A basketball player makes 80% of her free throws. Recently during a very close game, she shot 5 free throws near the end of the game and missed 3 of them. The fans booed. What is the probability of her missing 3 (or more) free throws out of 5? Set up and conduct a simulation (using the random digits below) with 10 repetitions.
83234602784360127630126087268768056651093246461081275417450
17491243217468017649817480716408712807408783402746237416207
48648148631085738
To find the probability of the basketball player missing 3 or more free throws out of 5, we can use a simulation approach.
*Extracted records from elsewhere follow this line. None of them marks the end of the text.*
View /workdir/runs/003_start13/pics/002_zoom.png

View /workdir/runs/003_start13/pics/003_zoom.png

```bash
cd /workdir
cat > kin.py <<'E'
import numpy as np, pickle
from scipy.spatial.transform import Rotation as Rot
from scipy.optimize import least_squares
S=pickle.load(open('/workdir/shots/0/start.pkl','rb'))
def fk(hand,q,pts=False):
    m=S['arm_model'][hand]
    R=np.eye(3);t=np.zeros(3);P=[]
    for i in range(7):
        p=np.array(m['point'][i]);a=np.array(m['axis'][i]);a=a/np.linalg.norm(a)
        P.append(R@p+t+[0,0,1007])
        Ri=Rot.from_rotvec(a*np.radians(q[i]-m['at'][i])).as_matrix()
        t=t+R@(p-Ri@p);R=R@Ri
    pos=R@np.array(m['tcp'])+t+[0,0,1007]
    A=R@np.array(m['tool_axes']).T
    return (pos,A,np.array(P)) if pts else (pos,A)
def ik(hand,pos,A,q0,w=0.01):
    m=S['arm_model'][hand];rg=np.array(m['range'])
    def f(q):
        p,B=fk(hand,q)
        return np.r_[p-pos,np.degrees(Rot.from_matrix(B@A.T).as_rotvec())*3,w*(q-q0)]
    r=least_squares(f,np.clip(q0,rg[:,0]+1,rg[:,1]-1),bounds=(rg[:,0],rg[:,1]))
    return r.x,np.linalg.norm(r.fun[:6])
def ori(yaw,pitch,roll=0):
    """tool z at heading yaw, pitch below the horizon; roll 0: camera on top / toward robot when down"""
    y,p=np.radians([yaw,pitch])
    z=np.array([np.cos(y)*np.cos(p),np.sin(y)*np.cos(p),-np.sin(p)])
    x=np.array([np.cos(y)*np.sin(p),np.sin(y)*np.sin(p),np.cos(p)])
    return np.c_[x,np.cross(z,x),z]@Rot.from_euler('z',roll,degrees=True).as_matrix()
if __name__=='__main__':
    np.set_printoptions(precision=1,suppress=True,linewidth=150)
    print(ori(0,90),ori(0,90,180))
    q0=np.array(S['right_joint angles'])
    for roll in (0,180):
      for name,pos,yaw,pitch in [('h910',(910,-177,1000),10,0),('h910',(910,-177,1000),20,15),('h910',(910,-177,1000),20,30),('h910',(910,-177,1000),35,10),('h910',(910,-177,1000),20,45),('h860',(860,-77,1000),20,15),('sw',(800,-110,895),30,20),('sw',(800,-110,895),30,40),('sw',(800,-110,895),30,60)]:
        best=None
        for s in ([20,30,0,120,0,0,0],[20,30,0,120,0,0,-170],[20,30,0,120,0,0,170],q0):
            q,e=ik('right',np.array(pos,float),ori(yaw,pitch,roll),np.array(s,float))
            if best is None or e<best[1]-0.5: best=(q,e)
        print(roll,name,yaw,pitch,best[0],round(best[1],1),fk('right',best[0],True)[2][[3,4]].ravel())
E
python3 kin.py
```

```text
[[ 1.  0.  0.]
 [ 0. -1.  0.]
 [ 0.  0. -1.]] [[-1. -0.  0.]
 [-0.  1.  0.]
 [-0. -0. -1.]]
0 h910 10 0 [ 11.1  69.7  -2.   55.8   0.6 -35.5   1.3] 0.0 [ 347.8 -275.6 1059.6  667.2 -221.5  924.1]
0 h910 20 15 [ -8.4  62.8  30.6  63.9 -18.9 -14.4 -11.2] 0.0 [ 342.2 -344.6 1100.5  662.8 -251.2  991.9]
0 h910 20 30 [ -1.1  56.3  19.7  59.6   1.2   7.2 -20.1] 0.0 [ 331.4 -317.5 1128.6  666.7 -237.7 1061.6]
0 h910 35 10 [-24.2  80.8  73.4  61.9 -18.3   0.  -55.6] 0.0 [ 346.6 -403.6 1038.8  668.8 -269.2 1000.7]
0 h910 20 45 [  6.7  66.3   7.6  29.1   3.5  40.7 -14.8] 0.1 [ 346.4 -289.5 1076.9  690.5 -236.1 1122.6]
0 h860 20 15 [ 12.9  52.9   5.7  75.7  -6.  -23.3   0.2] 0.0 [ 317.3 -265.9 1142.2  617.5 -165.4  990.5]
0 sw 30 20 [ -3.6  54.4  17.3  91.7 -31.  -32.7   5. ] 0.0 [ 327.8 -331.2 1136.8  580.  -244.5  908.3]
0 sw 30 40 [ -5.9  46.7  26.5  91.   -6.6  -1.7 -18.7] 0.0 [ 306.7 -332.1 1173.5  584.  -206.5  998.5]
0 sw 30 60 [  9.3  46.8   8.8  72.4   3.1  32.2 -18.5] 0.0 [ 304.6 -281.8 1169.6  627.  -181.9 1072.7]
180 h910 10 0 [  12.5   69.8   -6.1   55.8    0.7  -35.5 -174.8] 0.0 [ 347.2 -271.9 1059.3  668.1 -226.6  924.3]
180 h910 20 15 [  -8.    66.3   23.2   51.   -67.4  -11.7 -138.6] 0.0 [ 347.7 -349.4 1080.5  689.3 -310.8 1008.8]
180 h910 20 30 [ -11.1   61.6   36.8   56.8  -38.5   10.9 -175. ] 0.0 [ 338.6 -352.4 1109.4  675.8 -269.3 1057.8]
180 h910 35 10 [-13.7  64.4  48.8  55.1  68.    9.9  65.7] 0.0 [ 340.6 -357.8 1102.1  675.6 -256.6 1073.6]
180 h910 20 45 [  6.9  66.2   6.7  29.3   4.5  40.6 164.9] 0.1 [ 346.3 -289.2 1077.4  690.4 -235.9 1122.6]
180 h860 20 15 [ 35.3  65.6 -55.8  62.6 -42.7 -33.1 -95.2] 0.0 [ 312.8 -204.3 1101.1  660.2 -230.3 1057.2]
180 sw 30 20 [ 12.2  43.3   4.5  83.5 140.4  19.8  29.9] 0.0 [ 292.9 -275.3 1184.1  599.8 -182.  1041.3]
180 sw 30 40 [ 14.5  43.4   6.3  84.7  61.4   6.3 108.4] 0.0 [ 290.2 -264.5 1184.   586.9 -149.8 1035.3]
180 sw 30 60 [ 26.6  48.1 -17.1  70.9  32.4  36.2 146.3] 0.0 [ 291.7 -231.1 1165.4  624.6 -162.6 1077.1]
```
Here's how you can conduct the simulation using the provided random digits:
1. First, count the number of digits in the random number sequence: 100 (5-digit numbers * 20 repetitions = 100 digits).
2. Assign each digit a value from 0 to 9 (0 corresponds to a miss, while 1 to 9 correspond to a made free throw).
3. Start going through the random digits and keep track of the number of misses (0s) encountered. This count needs to reach 3 or more for us to count it as a success.
4. Repeat the process of going through the random digits for a total of 10 repetitions.
5. Count the number of successes (where the player missed 3 or more free throws) out of the 10 repetitions.
6. Divide the number of successes by the total number of repetitions (10) to get the probability.
Now let's conduct the simulation using the given random digit sequence:
First repetition: The first five digits are 83234. We have 2 misses (8 and 3) and 3 made free throws (2, 3, and 4).
Second repetition: The next five digits are 60278. We have 3 misses (6, 0, and 2) and 2 made free throws (7 and 8).
Third repetition: The next five digits are 43601. We have 3 misses (4, 3, and 6) and 2 made free throws (0 and 1).
Fourth repetition: The next five digits are 27630. We have 3 misses (2, 7, and 6) and 2 made free throws (3 and 0).
Fifth repetition: The next five digits are 12608. We have 2 misses (1 and 6) and 3 made free throws (2, 0, and 8).
Sixth repetition: The next five digits are 72546. We have 2 misses (7 and 5) and 3 made free throws (2, 4, and 6).
Seventh repetition: The next five digits are 10812. We have 4 misses (1, 0, 8, and 1) and 1 made free throw (2).
Eighth repetition: The next five digits are 75417. We have 3 misses (7, 5, and 4) and 2 made free throws (1 and 7).
Ninth repetition: The next five digits are 45017. We have 3 misses (4, 5, and 0) and 2 made free throws (1 and 7).
Tenth repetition: The next five digits are 49124. We have 3 misses (4, 9, and 1) and 2 made free throws (2 and 4).
Out of the 10 repetitions, there are 7 successes (where the player missed 3 or more free throws).
Therefore, the probability of the basketball player missing 3 or more free throws out of 5 is 7/10 or 0.7.